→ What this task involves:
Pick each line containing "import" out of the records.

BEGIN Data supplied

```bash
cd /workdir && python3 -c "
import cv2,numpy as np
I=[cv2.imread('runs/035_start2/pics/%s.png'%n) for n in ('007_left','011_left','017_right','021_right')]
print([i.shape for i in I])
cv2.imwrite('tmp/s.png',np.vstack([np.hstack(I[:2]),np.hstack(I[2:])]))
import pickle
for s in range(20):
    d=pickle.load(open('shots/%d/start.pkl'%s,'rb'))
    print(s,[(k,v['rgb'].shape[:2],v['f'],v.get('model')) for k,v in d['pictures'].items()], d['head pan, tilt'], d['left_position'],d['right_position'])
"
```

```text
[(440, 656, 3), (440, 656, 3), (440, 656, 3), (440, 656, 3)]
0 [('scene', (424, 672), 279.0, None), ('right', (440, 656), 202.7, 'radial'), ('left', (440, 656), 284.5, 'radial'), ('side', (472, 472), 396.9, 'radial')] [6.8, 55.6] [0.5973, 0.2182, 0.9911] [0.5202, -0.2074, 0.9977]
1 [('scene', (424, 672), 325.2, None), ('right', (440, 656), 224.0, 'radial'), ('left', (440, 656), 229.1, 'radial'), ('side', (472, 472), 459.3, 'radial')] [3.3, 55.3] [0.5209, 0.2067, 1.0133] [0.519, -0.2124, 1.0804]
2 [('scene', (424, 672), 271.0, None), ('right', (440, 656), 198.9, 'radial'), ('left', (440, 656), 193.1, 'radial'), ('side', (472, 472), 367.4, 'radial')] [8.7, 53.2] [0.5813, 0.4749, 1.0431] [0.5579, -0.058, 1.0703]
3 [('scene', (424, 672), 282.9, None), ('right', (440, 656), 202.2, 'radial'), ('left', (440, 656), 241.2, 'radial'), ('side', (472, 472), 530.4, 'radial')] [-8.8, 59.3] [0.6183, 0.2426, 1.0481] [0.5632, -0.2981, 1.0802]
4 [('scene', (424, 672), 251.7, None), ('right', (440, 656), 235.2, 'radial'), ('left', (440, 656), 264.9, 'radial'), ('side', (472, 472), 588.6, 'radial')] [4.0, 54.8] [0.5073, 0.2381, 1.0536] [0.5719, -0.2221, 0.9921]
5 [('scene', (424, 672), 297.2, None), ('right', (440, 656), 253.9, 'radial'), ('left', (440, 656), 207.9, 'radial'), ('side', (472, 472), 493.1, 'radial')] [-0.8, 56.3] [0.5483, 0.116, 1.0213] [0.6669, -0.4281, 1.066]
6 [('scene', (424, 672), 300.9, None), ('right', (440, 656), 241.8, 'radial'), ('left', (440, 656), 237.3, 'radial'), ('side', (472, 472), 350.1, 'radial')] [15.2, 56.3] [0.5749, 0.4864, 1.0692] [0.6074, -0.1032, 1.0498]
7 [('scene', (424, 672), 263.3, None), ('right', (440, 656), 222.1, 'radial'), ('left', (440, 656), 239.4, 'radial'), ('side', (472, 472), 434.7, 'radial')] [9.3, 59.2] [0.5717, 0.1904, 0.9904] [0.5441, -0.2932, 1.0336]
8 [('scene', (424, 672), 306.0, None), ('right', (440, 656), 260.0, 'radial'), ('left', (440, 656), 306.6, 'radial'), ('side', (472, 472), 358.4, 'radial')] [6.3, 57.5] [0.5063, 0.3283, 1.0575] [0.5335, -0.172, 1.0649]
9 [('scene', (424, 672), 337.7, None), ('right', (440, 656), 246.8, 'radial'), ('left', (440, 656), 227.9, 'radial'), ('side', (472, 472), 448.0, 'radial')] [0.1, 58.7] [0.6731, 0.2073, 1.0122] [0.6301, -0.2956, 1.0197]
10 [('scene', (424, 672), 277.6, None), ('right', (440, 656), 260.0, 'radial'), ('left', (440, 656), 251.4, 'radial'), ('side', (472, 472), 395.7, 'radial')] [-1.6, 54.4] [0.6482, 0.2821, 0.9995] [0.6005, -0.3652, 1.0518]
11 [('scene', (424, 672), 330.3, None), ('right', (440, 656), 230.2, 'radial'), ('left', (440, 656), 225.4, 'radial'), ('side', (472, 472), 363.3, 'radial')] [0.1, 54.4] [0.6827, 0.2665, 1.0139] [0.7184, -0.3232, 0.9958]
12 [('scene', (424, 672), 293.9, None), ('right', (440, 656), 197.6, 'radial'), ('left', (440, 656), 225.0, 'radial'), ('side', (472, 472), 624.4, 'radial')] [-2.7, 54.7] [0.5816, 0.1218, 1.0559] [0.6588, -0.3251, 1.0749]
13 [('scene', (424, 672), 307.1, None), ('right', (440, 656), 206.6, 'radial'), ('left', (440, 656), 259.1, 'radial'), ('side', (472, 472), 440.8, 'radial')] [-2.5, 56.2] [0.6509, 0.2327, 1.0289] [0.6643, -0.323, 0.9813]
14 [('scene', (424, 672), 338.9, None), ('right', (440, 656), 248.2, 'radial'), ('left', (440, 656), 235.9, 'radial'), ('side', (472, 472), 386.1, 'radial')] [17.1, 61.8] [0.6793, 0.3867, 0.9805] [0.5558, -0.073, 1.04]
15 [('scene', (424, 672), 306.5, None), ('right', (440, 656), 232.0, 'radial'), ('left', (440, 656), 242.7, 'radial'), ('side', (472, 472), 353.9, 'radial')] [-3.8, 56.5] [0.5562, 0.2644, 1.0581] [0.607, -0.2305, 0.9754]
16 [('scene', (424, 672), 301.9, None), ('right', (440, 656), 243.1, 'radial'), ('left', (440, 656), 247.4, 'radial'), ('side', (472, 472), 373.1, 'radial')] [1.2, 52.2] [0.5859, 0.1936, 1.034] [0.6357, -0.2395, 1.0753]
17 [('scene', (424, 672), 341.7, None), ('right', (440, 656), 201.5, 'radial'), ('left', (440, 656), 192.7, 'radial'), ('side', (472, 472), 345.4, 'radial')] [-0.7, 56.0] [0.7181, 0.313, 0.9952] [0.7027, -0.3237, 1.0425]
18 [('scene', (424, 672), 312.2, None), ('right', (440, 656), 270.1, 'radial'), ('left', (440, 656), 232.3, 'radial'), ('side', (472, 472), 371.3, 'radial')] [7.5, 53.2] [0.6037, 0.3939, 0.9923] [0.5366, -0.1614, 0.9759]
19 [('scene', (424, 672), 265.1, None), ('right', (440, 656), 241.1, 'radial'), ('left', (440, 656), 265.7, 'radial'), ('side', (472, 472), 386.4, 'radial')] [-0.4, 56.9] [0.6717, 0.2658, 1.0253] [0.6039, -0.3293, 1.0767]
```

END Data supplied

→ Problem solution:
import cv2,numpy as np
import pickle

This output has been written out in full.